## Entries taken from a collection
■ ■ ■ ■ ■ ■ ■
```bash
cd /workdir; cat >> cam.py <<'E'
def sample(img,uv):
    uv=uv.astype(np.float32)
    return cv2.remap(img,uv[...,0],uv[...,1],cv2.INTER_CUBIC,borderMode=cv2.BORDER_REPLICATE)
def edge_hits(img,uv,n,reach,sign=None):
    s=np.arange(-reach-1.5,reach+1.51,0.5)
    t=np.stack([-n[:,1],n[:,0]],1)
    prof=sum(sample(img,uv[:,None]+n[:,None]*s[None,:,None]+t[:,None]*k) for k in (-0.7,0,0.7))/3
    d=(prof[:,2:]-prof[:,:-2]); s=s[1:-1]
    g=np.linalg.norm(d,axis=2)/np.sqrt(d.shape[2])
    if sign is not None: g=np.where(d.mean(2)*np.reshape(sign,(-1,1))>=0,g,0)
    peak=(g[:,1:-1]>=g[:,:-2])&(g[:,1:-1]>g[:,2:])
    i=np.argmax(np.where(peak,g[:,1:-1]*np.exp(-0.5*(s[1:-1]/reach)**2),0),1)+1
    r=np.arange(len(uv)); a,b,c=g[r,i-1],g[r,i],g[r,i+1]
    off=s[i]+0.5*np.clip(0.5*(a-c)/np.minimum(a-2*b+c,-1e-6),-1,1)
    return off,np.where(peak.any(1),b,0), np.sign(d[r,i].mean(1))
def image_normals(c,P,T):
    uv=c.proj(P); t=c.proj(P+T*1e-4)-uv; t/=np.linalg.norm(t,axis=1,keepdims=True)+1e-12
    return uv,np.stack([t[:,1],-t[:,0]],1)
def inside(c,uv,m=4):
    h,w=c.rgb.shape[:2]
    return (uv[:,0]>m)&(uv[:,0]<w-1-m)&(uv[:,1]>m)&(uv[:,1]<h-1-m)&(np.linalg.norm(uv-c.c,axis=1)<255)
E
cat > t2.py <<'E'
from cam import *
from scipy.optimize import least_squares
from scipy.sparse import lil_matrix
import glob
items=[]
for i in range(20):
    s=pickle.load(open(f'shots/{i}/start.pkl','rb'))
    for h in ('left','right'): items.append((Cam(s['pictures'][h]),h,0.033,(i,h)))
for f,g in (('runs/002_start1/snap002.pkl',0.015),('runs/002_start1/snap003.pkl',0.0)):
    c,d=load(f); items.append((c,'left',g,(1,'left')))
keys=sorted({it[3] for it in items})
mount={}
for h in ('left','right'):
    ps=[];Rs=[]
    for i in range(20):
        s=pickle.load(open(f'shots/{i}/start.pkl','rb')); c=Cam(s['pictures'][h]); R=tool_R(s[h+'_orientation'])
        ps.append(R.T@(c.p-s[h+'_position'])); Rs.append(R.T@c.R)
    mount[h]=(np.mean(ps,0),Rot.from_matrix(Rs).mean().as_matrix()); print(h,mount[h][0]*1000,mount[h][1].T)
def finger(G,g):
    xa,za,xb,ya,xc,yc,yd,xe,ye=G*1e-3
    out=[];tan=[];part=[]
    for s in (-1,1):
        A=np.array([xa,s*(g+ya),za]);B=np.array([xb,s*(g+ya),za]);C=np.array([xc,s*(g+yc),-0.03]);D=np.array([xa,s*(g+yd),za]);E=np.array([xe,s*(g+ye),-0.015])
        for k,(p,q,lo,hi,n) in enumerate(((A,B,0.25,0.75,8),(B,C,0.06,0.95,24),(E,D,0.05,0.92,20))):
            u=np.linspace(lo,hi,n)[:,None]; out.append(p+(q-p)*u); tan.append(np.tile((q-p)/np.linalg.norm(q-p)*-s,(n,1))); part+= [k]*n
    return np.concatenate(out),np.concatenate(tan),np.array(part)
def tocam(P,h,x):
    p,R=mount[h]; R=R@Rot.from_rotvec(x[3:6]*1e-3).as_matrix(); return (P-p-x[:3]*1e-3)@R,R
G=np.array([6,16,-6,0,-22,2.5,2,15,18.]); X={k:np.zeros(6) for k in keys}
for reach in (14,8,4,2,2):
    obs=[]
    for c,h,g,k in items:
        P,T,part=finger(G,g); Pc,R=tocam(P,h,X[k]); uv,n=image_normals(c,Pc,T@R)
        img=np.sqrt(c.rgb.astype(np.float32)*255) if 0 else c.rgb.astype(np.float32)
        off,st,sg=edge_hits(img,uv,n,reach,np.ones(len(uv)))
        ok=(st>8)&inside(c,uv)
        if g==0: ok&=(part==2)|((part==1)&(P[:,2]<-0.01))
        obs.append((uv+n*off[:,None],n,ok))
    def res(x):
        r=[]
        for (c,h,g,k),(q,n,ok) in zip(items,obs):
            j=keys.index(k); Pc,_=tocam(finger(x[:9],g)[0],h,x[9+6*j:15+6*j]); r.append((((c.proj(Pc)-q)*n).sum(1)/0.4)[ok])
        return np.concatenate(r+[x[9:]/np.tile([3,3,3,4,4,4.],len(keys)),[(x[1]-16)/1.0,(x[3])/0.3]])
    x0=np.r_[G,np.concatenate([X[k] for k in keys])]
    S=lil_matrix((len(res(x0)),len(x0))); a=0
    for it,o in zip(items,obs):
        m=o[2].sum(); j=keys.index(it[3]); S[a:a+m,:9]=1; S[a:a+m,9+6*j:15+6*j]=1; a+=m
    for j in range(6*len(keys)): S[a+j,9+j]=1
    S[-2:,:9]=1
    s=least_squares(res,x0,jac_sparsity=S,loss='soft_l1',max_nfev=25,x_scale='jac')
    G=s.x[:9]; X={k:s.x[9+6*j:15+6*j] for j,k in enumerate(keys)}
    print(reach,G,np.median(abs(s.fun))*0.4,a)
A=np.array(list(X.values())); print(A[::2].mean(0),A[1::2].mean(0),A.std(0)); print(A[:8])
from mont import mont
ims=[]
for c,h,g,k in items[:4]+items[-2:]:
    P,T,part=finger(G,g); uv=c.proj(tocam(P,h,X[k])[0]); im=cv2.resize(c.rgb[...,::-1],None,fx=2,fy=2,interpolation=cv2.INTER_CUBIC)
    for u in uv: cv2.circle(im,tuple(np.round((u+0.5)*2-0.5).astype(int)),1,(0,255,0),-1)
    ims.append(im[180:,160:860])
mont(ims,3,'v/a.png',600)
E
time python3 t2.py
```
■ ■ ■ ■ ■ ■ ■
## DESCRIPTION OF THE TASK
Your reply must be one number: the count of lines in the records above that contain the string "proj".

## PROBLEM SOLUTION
3